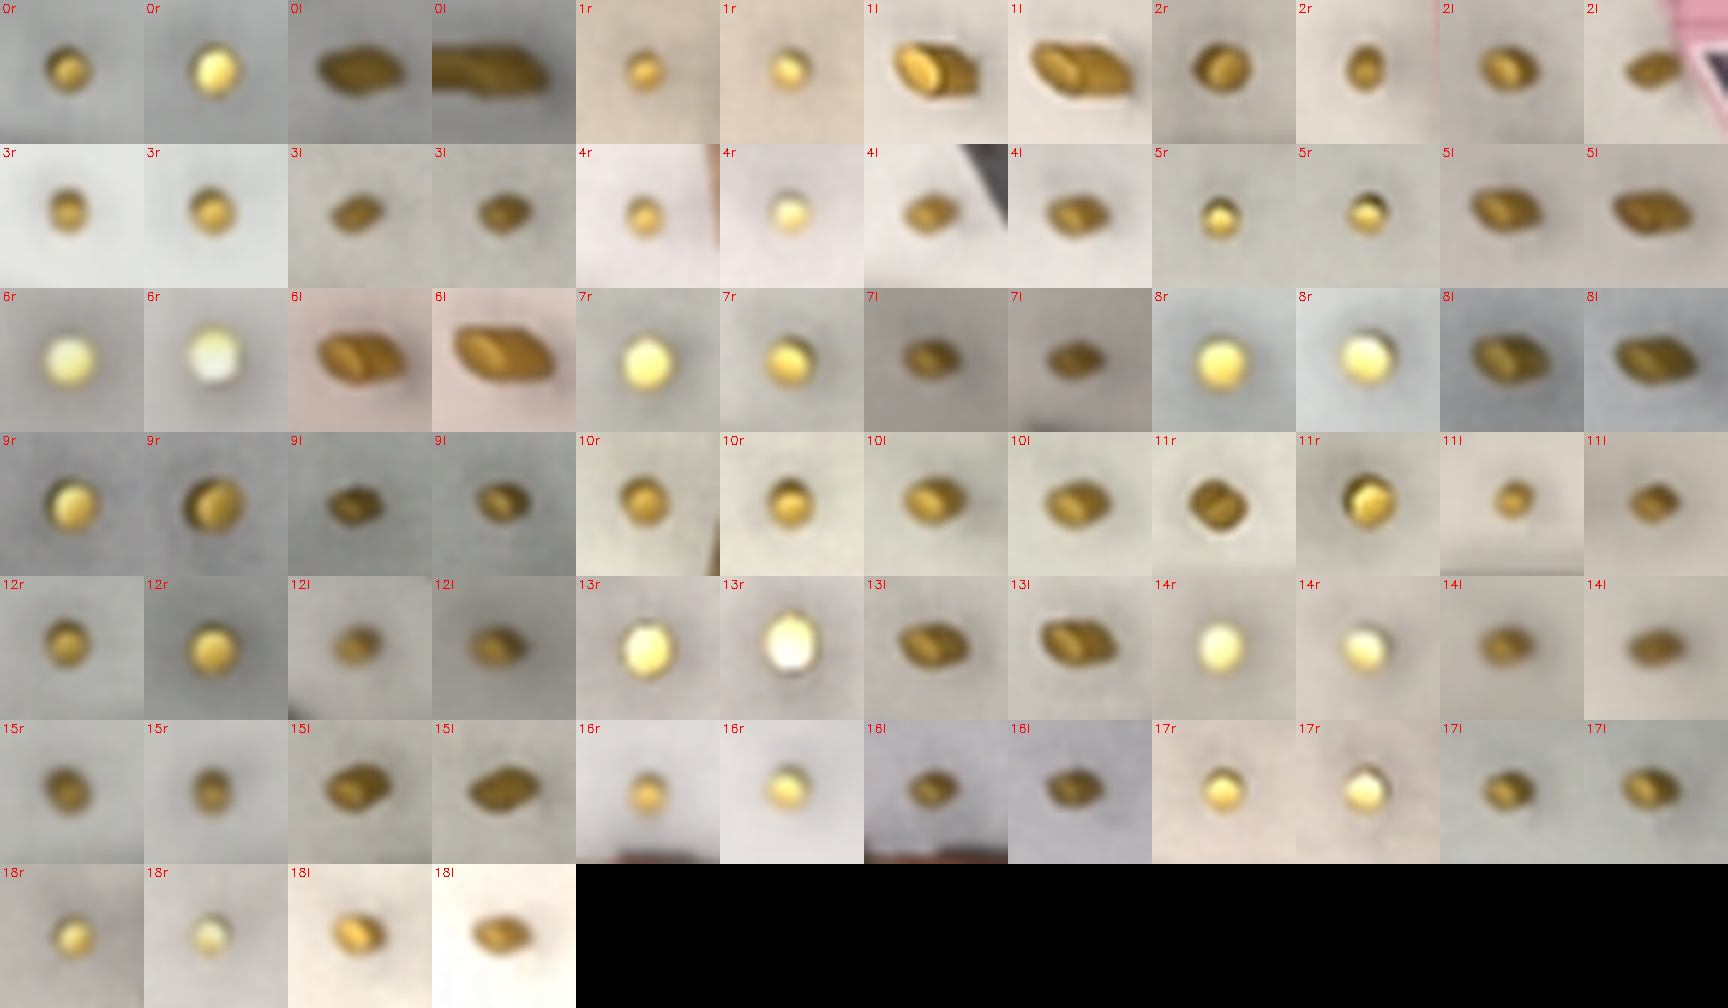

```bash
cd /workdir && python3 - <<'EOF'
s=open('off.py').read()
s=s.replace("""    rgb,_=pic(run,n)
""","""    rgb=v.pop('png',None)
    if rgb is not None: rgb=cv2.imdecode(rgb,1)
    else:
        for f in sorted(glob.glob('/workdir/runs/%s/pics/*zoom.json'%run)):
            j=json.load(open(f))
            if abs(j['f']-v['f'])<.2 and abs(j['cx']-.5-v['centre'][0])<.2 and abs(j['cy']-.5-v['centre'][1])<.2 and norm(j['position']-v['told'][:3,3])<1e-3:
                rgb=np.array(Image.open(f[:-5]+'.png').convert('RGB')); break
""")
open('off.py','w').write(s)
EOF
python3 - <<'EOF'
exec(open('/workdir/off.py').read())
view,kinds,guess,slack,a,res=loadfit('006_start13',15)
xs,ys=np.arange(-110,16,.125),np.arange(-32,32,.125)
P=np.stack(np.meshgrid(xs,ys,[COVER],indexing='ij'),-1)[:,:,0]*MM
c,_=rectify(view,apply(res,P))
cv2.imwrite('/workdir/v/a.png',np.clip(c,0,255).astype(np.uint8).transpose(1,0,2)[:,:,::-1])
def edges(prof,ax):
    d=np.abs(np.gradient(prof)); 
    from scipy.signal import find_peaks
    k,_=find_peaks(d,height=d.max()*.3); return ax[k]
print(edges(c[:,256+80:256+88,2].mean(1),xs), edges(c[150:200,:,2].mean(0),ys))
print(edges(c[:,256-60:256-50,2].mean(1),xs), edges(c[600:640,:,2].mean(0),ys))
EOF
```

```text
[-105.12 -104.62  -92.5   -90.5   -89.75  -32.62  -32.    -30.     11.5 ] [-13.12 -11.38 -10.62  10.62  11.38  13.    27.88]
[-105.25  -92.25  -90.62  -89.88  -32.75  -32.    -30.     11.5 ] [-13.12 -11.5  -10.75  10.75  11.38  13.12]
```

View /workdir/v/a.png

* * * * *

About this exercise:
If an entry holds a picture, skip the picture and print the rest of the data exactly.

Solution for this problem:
```bash
cd /workdir && python3 - <<'EOF'
s=open('off.py').read()
s=s.replace("""    rgb,_=pic(run,n)
""","""    rgb=v.pop('png',None)
    if rgb is not None: rgb=cv2.imdecode(rgb,1)
    else:
        for f in sorted(glob.glob('/workdir/runs/%s/pics/*zoom.json'%run)):
            j=json.load(open(f))
            if abs(j['f']-v['f'])<.2 and abs(j['cx']-.5-v['centre'][0])<.2 and abs(j['cy']-.5-v['centre'][1])<.2 and norm(j['position']-v['told'][:3,3])<1e-3:
                rgb=np.array(Image.open(f[:-5]+'.png').convert('RGB')); break
""")
open('off.py','w').write(s)
EOF
python3 - <<'EOF'
exec(open('/workdir/off.py').read())
view,kinds,guess,slack,a,res=loadfit('006_start13',15)
xs,ys=np.arange(-110,16,.125),np.arange(-32,32,.125)
P=np.stack(np.meshgrid(xs,ys,[COVER],indexing='ij'),-1)[:,:,0]*MM
c,_=rectify(view,apply(res,P))
cv2.imwrite('/workdir/v/a.png',np.clip(c,0,255).astype(np.uint8).transpose(1,0,2)[:,:,::-1])
def edges(prof,ax):
    d=np.abs(np.gradient(prof)); 
    from scipy.signal import find_peaks
    k,_=find_peaks(d,height=d.max()*.3); return ax[k]
print(edges(c[:,256+80:256+88,2].mean(1),xs), edges(c[150:200,:,2].mean(0),ys))
print(edges(c[:,256-60:256-50,2].mean(1),xs), edges(c[600:640,:,2].mean(0),ys))
EOF
```

```text
[-105.12 -104.62  -92.5   -90.5   -89.75  -32.62  -32.    -30.     11.5 ] [-13.12 -11.38 -10.62  10.62  11.38  13.    27.88]
[-105.25  -92.25  -90.62  -89.88  -32.75  -32.    -30.     11.5 ] [-13.12 -11.5  -10.75  10.75  11.38  13.12]
```

View /workdir/v/a.png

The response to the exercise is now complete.